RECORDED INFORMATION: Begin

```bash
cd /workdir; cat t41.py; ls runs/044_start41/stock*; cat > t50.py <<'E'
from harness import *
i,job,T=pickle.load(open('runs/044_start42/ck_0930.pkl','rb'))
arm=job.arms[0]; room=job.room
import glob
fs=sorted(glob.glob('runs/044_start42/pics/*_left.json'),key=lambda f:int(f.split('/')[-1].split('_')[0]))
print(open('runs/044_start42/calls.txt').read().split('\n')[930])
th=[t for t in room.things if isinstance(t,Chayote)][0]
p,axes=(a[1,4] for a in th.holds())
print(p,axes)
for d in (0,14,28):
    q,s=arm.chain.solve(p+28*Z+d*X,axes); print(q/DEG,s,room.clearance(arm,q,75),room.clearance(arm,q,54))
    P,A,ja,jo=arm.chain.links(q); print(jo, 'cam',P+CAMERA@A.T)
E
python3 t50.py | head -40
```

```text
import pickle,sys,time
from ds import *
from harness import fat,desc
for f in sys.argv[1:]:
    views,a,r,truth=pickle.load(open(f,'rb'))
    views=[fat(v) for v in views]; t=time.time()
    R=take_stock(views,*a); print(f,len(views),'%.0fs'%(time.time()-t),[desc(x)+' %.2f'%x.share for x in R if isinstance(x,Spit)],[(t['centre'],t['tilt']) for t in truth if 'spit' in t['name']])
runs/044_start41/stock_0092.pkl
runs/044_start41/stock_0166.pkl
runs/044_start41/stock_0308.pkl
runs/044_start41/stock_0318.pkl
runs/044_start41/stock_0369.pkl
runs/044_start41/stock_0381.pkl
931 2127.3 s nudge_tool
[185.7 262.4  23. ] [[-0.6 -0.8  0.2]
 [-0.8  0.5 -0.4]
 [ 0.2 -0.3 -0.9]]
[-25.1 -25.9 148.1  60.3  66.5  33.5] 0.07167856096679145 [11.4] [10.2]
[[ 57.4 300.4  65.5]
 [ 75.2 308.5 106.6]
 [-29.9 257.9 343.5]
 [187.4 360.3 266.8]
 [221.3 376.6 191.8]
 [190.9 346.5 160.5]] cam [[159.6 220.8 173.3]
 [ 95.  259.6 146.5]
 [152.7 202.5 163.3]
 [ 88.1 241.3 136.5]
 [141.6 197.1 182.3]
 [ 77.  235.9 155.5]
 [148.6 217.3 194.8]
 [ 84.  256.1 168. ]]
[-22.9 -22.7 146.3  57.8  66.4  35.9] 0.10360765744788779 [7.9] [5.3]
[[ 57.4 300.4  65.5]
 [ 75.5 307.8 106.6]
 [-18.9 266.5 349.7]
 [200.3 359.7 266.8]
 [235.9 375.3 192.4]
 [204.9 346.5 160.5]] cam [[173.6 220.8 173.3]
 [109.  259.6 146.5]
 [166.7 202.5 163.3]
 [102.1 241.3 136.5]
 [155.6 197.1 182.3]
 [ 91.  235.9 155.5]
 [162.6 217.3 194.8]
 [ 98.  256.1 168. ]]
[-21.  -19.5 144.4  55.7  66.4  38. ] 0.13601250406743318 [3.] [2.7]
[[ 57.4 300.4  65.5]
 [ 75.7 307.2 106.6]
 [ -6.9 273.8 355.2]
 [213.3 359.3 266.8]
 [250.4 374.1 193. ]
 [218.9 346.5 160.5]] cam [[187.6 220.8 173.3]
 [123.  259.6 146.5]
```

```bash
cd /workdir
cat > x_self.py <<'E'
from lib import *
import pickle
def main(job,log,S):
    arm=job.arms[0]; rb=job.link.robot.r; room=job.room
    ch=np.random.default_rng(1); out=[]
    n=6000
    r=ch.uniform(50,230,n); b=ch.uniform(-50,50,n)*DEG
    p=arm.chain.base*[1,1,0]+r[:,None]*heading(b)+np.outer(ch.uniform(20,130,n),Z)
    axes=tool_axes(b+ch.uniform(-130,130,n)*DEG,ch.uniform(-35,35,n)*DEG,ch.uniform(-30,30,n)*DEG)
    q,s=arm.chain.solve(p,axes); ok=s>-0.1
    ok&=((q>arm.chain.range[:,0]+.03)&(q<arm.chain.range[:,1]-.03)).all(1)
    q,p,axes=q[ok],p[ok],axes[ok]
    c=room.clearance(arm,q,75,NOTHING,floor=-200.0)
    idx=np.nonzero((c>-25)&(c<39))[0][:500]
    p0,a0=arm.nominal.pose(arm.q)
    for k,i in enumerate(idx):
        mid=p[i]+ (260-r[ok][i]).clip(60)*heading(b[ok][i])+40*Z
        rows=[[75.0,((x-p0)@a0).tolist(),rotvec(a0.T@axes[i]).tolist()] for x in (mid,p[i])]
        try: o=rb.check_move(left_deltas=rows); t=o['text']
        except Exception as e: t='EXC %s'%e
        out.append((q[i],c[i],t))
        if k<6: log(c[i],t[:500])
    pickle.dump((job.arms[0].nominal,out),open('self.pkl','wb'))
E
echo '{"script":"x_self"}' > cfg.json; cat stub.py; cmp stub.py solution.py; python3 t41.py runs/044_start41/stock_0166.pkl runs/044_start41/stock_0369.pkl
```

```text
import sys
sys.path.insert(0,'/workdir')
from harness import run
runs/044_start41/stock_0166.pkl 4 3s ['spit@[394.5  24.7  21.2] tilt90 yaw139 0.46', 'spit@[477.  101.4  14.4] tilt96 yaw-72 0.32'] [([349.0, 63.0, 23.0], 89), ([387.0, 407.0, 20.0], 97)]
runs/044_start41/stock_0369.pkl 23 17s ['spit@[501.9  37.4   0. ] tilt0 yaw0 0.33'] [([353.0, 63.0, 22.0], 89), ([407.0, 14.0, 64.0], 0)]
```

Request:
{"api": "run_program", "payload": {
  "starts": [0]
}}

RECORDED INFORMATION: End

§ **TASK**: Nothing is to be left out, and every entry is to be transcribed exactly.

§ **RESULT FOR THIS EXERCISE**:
```bash
cd /workdir; cat t41.py; ls runs/044_start41/stock*; cat > t50.py <<'E'
from harness import *
i,job,T=pickle.load(open('runs/044_start42/ck_0930.pkl','rb'))
arm=job.arms[0]; room=job.room
import glob
fs=sorted(glob.glob('runs/044_start42/pics/*_left.json'),key=lambda f:int(f.split('/')[-1].split('_')[0]))
print(open('runs/044_start42/calls.txt').read().split('\n')[930])
th=[t for t in room.things if isinstance(t,Chayote)][0]
p,axes=(a[1,4] for a in th.holds())
print(p,axes)
for d in (0,14,28):
    q,s=arm.chain.solve(p+28*Z+d*X,axes); print(q/DEG,s,room.clearance(arm,q,75),room.clearance(arm,q,54))
    P,A,ja,jo=arm.chain.links(q); print(jo, 'cam',P+CAMERA@A.T)
E
python3 t50.py | head -40
```

```text
import pickle,sys,time
from ds import *
from harness import fat,desc
for f in sys.argv[1:]:
    views,a,r,truth=pickle.load(open(f,'rb'))
    views=[fat(v) for v in views]; t=time.time()
    R=take_stock(views,*a); print(f,len(views),'%.0fs'%(time.time()-t),[desc(x)+' %.2f'%x.share for x in R if isinstance(x,Spit)],[(t['centre'],t['tilt']) for t in truth if 'spit' in t['name']])
runs/044_start41/stock_0092.pkl
runs/044_start41/stock_0166.pkl
runs/044_start41/stock_0308.pkl
runs/044_start41/stock_0318.pkl
runs/044_start41/stock_0369.pkl
runs/044_start41/stock_0381.pkl
931 2127.3 s nudge_tool
[185.7 262.4  23. ] [[-0.6 -0.8  0.2]
 [-0.8  0.5 -0.4]
 [ 0.2 -0.3 -0.9]]
[-25.1 -25.9 148.1  60.3  66.5  33.5] 0.07167856096679145 [11.4] [10.2]
[[ 57.4 300.4  65.5]
 [ 75.2 308.5 106.6]
 [-29.9 257.9 343.5]
 [187.4 360.3 266.8]
 [221.3 376.6 191.8]
 [190.9 346.5 160.5]] cam [[159.6 220.8 173.3]
 [ 95.  259.6 146.5]
 [152.7 202.5 163.3]
 [ 88.1 241.3 136.5]
 [141.6 197.1 182.3]
 [ 77.  235.9 155.5]
 [148.6 217.3 194.8]
 [ 84.  256.1 168. ]]
[-22.9 -22.7 146.3  57.8  66.4  35.9] 0.10360765744788779 [7.9] [5.3]
[[ 57.4 300.4  65.5]
 [ 75.5 307.8 106.6]
 [-18.9 266.5 349.7]
 [200.3 359.7 266.8]
 [235.9 375.3 192.4]
 [204.9 346.5 160.5]] cam [[173.6 220.8 173.3]
 [109.  259.6 146.5]
 [166.7 202.5 163.3]
 [102.1 241.3 136.5]
 [155.6 197.1 182.3]
 [ 91.  235.9 155.5]
 [162.6 217.3 194.8]
 [ 98.  256.1 168. ]]
[-21.  -19.5 144.4  55.7  66.4  38. ] 0.13601250406743318 [3.] [2.7]
[[ 57.4 300.4  65.5]
 [ 75.7 307.2 106.6]
 [ -6.9 273.8 355.2]
 [213.3 359.3 266.8]
 [250.4 374.1 193. ]
 [218.9 346.5 160.5]] cam [[187.6 220.8 173.3]
 [123.  259.6 146.5]
```

```bash
cd /workdir
cat > x_self.py <<'E'
from lib import *
import pickle
def main(job,log,S):
    arm=job.arms[0]; rb=job.link.robot.r; room=job.room
    ch=np.random.default_rng(1); out=[]
    n=6000
    r=ch.uniform(50,230,n); b=ch.uniform(-50,50,n)*DEG
    p=arm.chain.base*[1,1,0]+r[:,None]*heading(b)+np.outer(ch.uniform(20,130,n),Z)
    axes=tool_axes(b+ch.uniform(-130,130,n)*DEG,ch.uniform(-35,35,n)*DEG,ch.uniform(-30,30,n)*DEG)
    q,s=arm.chain.solve(p,axes); ok=s>-0.1
    ok&=((q>arm.chain.range[:,0]+.03)&(q<arm.chain.range[:,1]-.03)).all(1)
    q,p,axes=q[ok],p[ok],axes[ok]
    c=room.clearance(arm,q,75,NOTHING,floor=-200.0)
    idx=np.nonzero((c>-25)&(c<39))[0][:500]
    p0,a0=arm.nominal.pose(arm.q)
    for k,i in enumerate(idx):
        mid=p[i]+ (260-r[ok][i]).clip(60)*heading(b[ok][i])+40*Z
        rows=[[75.0,((x-p0)@a0).tolist(),rotvec(a0.T@axes[i]).tolist()] for x in (mid,p[i])]
        try: o=rb.check_move(left_deltas=rows); t=o['text']
        except Exception as e: t='EXC %s'%e
        out.append((q[i],c[i],t))
        if k<6: log(c[i],t[:500])
    pickle.dump((job.arms[0].nominal,out),open('self.pkl','wb'))
E
echo '{"script":"x_self"}' > cfg.json; cat stub.py; cmp stub.py solution.py; python3 t41.py runs/044_start41/stock_0166.pkl runs/044_start41/stock_0369.pkl
```

```text
import sys
sys.path.insert(0,'/workdir')
from harness import run
runs/044_start41/stock_0166.pkl 4 3s ['spit@[394.5  24.7  21.2] tilt90 yaw139 0.46', 'spit@[477.  101.4  14.4] tilt96 yaw-72 0.32'] [([349.0, 63.0, 23.0], 89), ([387.0, 407.0, 20.0], 97)]
runs/044_start41/stock_0369.pkl 23 17s ['spit@[501.9  37.4   0. ] tilt0 yaw0 0.33'] [([353.0, 63.0, 22.0], 89), ([407.0, 14.0, 64.0], 0)]
```

Request:
{"api": "run_program", "payload": {
  "starts": [0]
}}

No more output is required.